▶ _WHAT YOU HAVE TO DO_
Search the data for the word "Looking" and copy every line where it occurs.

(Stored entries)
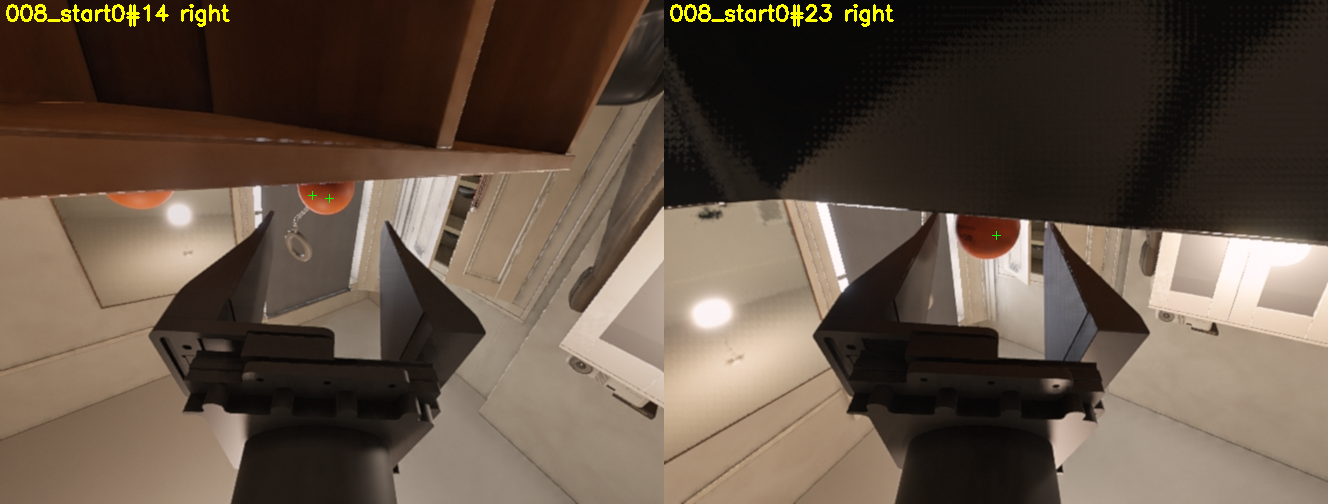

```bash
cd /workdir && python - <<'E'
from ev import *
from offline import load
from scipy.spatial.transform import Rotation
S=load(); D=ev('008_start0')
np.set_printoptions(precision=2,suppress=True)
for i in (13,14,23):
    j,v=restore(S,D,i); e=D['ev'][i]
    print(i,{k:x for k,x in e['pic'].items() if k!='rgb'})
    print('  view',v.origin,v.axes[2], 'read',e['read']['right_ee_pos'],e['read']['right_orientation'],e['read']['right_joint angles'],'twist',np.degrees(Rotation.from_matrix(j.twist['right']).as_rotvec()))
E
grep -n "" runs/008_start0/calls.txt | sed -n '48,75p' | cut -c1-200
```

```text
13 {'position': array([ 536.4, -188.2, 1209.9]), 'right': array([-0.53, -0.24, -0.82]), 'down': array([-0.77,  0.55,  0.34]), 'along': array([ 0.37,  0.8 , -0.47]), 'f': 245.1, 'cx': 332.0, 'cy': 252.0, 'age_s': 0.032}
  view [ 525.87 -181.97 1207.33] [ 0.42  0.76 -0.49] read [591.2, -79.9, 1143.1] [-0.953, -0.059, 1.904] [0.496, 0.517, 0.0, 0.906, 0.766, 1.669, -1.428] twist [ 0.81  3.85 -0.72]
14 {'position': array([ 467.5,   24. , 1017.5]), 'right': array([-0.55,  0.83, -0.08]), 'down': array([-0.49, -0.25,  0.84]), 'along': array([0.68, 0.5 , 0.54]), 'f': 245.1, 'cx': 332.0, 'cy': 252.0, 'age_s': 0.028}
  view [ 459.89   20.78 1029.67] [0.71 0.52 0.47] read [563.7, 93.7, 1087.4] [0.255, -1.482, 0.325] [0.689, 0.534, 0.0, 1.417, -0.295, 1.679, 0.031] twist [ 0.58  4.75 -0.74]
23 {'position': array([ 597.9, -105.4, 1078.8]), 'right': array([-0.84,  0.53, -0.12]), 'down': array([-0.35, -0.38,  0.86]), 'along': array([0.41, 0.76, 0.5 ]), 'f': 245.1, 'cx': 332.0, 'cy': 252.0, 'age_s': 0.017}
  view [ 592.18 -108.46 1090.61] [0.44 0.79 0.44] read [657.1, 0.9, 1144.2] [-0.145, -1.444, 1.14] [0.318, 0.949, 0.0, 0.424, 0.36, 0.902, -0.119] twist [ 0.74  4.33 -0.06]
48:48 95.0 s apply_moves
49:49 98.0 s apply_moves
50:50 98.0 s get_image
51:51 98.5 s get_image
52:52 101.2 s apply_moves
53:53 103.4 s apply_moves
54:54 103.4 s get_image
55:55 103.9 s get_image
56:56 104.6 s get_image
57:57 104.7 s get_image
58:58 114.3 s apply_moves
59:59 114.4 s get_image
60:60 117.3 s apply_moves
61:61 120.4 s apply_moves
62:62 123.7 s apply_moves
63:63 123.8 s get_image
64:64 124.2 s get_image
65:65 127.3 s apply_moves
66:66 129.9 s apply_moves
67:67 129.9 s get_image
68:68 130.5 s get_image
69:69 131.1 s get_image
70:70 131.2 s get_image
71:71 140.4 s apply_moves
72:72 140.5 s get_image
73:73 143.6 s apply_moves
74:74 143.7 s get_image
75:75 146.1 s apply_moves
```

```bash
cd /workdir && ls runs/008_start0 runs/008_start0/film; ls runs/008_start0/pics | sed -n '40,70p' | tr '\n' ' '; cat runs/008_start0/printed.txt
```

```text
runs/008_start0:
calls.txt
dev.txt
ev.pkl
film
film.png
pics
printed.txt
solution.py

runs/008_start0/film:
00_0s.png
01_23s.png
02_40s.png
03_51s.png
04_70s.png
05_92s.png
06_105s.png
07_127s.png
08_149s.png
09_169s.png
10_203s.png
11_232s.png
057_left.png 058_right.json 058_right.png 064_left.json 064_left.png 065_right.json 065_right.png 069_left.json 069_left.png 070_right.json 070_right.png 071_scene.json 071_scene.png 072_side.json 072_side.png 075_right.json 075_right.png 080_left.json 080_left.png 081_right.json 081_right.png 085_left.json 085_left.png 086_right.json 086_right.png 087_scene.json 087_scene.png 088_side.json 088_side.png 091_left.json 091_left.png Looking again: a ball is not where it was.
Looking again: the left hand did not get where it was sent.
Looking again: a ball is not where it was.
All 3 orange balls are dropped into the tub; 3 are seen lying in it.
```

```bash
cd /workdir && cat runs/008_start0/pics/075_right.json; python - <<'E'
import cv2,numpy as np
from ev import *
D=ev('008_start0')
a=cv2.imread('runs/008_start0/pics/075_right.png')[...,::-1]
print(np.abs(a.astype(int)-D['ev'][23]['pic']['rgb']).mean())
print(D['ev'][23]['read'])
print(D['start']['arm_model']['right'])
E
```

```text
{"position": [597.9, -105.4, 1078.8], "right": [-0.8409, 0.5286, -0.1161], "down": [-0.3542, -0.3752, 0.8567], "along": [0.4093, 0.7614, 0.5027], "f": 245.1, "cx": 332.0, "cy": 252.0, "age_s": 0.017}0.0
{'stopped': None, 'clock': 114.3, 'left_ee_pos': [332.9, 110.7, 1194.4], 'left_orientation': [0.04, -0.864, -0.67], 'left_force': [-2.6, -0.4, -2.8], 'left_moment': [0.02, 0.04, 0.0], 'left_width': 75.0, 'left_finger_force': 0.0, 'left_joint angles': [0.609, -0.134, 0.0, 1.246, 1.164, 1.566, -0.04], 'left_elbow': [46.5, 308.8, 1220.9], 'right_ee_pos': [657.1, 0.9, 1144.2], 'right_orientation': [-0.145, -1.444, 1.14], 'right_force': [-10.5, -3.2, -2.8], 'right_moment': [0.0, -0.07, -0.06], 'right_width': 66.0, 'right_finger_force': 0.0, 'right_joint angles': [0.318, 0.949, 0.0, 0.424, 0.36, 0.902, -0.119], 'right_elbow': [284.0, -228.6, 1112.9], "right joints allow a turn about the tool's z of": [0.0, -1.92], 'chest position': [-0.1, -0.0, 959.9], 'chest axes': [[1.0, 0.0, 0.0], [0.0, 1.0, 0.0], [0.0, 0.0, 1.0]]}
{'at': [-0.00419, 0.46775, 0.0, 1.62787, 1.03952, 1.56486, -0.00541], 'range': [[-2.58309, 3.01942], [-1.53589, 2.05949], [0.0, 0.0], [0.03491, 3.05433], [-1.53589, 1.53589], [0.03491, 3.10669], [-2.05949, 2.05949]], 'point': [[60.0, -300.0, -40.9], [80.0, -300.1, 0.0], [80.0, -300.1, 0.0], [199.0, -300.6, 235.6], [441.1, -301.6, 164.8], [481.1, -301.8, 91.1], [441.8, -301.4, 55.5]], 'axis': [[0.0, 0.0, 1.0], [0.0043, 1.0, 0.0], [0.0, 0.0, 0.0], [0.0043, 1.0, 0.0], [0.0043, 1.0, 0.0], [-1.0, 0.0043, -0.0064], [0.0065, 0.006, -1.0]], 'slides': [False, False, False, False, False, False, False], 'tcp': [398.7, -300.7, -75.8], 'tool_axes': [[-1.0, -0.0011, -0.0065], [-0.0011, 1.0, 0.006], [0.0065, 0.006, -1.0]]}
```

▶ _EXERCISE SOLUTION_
057_left.png 058_right.json 058_right.png 064_left.json 064_left.png 065_right.json 065_right.png 069_left.json 069_left.png 070_right.json 070_right.png 071_scene.json 071_scene.png 072_side.json 072_side.png 075_right.json 075_right.png 080_left.json 080_left.png 081_right.json 081_right.png 085_left.json 085_left.png 086_right.json 086_right.png 087_scene.json 087_scene.png 088_side.json 088_side.png 091_left.json 091_left.png Looking again: a ball is not where it was.
Looking again: the left hand did not get where it was sent.
Looking again: a ball is not where it was.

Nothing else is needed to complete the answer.